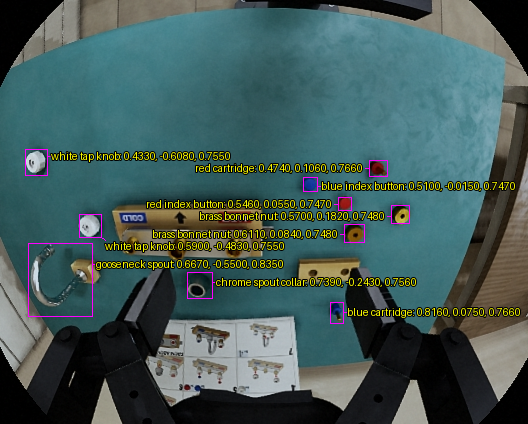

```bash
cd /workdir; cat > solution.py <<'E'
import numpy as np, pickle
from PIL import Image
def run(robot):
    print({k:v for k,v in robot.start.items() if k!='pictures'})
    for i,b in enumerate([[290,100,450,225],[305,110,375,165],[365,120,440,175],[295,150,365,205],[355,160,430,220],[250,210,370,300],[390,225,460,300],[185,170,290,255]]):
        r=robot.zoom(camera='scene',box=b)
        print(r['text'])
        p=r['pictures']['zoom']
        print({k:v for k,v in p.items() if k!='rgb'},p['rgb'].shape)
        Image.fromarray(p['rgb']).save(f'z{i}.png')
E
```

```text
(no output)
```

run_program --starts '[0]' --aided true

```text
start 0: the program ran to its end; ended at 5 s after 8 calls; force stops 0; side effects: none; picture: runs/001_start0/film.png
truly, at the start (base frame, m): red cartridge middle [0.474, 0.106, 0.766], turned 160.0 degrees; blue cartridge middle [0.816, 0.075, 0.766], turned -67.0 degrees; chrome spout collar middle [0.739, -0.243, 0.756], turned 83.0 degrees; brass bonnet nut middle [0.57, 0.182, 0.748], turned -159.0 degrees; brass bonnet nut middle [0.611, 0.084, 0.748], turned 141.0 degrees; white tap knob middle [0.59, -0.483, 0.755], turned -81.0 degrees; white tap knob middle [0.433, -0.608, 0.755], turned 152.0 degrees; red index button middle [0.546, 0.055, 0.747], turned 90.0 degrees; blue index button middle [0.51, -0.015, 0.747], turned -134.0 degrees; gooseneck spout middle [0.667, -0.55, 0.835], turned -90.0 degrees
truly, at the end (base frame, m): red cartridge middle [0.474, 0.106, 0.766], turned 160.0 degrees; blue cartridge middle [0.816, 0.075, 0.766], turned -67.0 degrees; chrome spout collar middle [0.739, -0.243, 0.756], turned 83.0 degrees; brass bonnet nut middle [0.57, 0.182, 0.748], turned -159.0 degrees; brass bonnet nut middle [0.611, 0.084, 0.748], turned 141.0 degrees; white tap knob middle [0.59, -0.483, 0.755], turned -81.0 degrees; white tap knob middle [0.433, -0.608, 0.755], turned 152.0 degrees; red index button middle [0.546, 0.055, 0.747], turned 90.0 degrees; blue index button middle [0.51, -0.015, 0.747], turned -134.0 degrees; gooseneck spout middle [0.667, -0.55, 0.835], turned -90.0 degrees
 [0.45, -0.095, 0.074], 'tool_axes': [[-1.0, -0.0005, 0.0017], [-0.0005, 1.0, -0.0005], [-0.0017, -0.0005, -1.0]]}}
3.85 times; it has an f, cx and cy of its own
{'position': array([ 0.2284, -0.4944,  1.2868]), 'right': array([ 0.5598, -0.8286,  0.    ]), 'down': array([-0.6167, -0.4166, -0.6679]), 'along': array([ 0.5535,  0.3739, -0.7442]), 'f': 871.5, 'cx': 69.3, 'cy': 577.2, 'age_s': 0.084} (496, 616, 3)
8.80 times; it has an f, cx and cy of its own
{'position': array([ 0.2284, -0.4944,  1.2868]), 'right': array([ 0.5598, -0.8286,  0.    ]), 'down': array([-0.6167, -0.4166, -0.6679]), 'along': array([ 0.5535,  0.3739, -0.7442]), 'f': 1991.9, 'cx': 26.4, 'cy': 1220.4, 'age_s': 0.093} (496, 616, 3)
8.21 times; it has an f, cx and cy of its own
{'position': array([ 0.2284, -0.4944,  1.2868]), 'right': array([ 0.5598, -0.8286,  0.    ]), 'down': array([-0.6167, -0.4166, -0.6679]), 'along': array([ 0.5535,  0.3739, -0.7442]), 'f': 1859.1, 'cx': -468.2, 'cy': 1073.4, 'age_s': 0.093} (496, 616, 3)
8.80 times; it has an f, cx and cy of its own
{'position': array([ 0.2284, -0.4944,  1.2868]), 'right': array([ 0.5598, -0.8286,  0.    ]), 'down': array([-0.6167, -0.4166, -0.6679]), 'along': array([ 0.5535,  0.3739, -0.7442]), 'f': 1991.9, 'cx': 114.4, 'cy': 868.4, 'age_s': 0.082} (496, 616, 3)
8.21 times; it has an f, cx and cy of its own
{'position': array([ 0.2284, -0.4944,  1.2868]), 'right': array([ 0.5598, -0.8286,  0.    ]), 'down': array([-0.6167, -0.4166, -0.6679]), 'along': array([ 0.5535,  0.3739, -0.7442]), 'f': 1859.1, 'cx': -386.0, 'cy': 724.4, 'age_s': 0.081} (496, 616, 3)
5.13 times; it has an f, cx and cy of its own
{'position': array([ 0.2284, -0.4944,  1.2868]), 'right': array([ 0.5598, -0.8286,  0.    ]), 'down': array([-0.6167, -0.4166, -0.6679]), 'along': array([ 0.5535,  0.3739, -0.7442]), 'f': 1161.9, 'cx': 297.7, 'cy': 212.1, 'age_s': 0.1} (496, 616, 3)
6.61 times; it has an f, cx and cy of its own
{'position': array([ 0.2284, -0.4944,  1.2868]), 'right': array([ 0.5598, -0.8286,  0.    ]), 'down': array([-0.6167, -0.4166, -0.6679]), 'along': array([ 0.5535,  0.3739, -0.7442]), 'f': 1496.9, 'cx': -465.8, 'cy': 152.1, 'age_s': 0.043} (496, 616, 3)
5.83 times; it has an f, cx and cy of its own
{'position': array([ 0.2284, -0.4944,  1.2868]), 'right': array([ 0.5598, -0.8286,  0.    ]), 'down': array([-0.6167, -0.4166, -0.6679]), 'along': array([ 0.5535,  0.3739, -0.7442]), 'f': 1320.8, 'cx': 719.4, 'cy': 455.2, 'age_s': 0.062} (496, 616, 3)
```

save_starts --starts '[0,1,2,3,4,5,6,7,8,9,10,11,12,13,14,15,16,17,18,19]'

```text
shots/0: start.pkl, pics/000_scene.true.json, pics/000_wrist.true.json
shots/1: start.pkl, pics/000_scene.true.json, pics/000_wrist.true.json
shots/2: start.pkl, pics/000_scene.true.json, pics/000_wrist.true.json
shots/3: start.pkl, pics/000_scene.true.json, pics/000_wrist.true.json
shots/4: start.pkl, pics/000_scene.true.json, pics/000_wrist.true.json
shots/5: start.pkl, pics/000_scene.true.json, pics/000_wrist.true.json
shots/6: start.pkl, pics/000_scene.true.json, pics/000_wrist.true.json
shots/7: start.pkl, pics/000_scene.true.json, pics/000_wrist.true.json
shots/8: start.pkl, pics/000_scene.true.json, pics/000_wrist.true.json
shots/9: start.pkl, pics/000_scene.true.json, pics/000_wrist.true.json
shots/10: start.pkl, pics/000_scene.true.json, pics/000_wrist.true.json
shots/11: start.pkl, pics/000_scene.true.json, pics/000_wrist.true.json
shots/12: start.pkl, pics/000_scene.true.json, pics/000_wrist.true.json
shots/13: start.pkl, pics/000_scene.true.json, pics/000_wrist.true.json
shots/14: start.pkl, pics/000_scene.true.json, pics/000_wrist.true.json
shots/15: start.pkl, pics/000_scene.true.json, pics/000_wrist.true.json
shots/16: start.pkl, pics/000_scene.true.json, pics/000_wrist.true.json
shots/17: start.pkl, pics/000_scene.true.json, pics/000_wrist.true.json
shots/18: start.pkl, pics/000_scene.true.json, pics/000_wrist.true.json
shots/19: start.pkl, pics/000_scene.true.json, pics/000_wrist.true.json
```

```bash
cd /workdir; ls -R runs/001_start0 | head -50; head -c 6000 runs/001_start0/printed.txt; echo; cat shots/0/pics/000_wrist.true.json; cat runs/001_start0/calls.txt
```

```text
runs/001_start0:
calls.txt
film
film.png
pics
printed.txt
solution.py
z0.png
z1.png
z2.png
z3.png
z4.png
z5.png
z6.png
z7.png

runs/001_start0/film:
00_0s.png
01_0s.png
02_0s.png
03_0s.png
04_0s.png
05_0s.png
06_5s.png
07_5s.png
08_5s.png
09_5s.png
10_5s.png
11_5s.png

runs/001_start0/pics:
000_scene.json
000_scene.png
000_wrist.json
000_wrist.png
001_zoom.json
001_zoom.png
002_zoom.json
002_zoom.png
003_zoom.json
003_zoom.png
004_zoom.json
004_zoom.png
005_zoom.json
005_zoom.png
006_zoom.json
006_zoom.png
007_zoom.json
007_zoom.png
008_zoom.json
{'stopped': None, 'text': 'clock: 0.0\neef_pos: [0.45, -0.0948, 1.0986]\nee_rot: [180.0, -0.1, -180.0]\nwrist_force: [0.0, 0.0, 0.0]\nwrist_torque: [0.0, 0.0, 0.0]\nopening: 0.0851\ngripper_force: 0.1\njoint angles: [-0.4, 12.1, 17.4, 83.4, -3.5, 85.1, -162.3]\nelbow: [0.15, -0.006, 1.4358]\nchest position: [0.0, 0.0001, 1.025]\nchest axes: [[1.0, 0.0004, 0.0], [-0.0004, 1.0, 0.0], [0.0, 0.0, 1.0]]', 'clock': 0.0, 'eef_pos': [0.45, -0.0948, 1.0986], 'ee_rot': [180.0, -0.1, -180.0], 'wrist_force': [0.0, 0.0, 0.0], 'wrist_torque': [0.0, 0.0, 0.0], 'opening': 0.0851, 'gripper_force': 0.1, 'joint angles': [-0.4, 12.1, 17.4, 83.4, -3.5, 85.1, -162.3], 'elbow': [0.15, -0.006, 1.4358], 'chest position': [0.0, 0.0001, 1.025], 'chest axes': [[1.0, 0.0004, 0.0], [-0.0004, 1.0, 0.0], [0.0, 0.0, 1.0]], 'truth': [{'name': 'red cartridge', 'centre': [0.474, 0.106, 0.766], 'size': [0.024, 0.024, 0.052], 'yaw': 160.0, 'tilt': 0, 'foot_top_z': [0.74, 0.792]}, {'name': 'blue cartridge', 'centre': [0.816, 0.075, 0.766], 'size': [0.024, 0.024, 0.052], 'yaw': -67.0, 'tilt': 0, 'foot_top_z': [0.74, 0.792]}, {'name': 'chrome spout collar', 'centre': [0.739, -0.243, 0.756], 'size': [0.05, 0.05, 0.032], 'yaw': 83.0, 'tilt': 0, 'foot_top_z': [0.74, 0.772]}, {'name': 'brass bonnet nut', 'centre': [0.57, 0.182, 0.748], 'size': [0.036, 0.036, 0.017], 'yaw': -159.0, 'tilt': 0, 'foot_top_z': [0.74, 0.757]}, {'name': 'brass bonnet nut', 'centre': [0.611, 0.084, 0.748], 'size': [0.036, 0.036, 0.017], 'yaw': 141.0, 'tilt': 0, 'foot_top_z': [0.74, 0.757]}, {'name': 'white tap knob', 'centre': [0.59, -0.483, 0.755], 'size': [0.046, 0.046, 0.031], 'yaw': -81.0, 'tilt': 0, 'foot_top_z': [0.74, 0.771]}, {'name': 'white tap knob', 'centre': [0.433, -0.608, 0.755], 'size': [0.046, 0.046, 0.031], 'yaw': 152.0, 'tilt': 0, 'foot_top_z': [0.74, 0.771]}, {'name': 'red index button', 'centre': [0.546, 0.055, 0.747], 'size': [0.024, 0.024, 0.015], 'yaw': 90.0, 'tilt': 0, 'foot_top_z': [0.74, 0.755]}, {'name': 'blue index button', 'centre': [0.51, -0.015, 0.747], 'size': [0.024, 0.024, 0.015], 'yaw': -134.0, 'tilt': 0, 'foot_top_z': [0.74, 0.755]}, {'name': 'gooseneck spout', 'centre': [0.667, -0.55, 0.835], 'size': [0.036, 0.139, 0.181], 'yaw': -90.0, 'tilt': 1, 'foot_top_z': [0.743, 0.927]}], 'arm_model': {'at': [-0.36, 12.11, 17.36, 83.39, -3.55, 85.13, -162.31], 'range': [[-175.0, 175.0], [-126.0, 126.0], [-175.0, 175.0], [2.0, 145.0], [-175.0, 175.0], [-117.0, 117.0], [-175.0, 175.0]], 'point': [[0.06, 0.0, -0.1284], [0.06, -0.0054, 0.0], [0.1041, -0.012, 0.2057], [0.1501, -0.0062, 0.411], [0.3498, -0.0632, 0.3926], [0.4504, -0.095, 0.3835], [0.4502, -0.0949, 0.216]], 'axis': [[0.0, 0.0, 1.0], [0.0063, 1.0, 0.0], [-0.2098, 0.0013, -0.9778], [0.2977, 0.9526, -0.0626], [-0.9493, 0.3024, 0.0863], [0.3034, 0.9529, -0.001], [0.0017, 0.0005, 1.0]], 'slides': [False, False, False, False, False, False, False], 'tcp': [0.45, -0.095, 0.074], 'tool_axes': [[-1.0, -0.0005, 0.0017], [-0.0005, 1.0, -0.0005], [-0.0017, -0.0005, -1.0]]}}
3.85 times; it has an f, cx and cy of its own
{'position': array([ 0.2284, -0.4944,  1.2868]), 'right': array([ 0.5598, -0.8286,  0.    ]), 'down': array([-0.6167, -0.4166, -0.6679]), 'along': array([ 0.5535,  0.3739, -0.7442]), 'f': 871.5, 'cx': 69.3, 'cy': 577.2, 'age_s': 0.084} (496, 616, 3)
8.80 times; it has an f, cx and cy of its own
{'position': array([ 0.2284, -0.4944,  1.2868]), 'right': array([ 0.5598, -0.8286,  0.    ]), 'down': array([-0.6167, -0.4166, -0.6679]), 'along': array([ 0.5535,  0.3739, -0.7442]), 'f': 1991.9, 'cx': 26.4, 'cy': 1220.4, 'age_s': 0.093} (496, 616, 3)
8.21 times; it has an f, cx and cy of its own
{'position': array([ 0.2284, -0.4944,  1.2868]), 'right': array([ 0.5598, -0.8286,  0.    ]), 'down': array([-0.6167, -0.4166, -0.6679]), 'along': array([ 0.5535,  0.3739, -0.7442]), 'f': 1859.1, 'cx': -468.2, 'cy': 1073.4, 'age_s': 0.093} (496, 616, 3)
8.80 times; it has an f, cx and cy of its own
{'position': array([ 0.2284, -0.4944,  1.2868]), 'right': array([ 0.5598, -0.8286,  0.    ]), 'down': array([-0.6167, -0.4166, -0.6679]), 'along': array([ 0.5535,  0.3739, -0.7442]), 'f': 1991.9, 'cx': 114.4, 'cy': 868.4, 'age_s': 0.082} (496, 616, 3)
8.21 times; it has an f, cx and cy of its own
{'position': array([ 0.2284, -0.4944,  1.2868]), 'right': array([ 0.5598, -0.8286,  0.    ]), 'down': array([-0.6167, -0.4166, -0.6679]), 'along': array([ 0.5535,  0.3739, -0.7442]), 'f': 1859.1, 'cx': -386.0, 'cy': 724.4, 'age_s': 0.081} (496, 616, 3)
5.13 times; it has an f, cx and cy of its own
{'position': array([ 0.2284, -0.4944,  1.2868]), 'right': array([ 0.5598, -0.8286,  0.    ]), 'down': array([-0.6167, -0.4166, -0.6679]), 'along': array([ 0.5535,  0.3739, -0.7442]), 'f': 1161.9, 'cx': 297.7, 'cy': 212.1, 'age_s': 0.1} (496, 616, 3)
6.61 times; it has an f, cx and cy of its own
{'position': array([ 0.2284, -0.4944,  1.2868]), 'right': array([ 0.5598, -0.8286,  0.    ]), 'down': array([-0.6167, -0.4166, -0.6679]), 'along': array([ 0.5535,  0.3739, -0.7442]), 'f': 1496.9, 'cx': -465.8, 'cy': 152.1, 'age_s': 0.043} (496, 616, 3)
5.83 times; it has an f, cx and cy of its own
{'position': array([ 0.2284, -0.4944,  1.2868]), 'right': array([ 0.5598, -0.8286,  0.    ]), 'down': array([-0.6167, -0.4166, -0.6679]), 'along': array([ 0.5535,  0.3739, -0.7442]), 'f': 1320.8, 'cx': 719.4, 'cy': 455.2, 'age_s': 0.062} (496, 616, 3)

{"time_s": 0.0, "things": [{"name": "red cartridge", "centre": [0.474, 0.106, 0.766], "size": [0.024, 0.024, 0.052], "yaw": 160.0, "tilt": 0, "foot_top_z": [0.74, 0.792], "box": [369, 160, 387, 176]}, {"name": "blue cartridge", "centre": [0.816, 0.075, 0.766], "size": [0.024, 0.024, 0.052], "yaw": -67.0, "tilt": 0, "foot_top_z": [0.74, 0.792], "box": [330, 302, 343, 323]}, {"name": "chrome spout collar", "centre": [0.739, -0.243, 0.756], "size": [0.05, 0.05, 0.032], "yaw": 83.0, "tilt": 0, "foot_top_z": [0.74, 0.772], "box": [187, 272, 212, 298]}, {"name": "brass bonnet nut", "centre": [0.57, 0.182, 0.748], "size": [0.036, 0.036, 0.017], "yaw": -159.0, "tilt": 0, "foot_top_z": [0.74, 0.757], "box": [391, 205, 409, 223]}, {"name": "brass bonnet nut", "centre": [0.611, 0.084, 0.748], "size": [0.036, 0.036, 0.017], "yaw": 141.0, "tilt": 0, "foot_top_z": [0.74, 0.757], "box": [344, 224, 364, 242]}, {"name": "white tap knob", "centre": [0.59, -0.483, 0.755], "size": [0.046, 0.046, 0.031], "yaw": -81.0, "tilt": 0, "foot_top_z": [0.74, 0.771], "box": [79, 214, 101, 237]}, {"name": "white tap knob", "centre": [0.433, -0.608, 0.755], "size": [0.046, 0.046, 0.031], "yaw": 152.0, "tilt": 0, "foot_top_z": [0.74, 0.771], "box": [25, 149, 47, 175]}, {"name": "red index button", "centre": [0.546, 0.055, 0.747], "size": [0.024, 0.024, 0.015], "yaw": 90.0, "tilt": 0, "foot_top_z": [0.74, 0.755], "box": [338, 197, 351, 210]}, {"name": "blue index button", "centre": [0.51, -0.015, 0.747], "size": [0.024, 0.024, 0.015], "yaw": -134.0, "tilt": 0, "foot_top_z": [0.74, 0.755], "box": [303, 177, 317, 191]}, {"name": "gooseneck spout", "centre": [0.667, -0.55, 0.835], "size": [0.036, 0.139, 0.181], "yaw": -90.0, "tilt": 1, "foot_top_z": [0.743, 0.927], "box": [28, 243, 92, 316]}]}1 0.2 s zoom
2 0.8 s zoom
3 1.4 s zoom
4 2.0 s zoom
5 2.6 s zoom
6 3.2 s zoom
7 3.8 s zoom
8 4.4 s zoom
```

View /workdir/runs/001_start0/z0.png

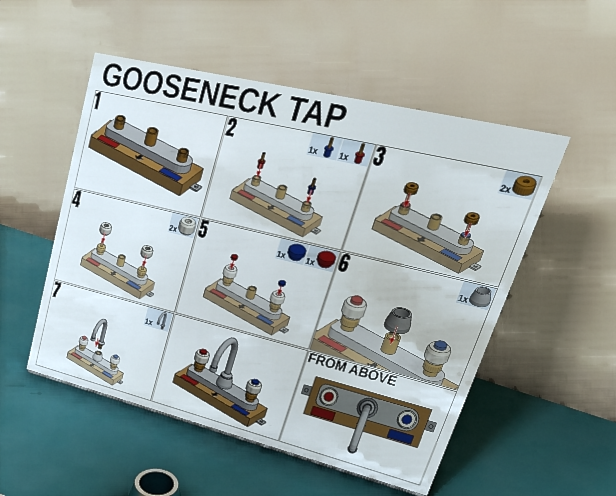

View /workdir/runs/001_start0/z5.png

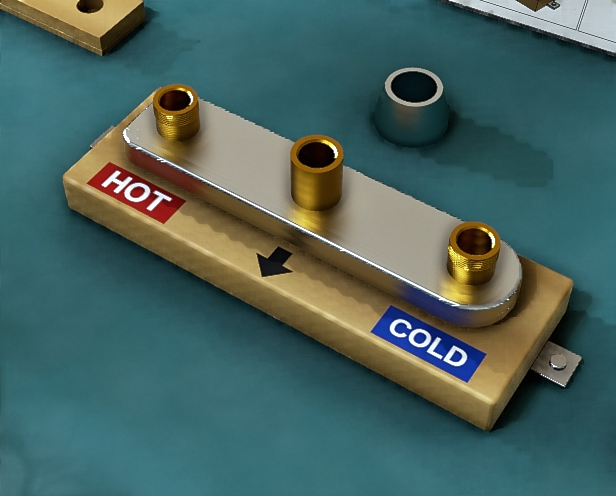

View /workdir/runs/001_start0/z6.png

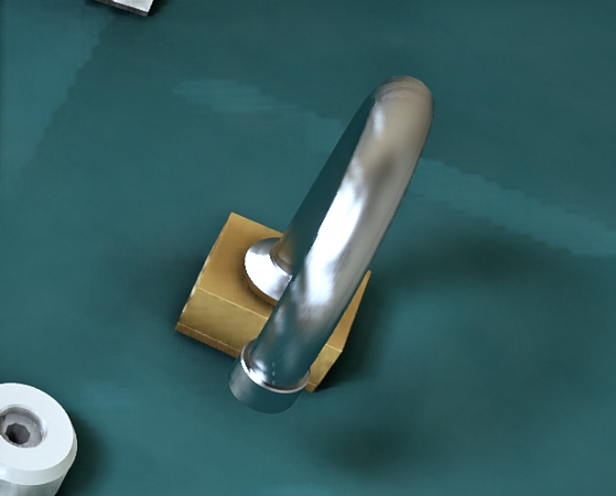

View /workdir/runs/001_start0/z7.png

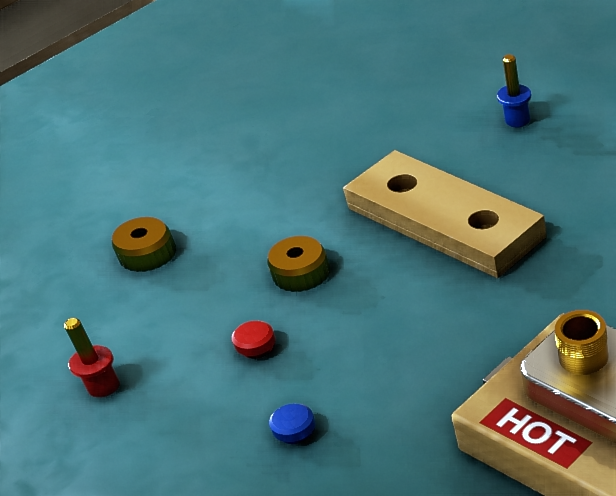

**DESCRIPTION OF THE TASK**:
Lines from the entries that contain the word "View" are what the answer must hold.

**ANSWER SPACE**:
View /workdir/runs/001_start0/z0.png
View /workdir/runs/001_start0/z5.png
View /workdir/runs/001_start0/z6.png
View /workdir/runs/001_start0/z7.png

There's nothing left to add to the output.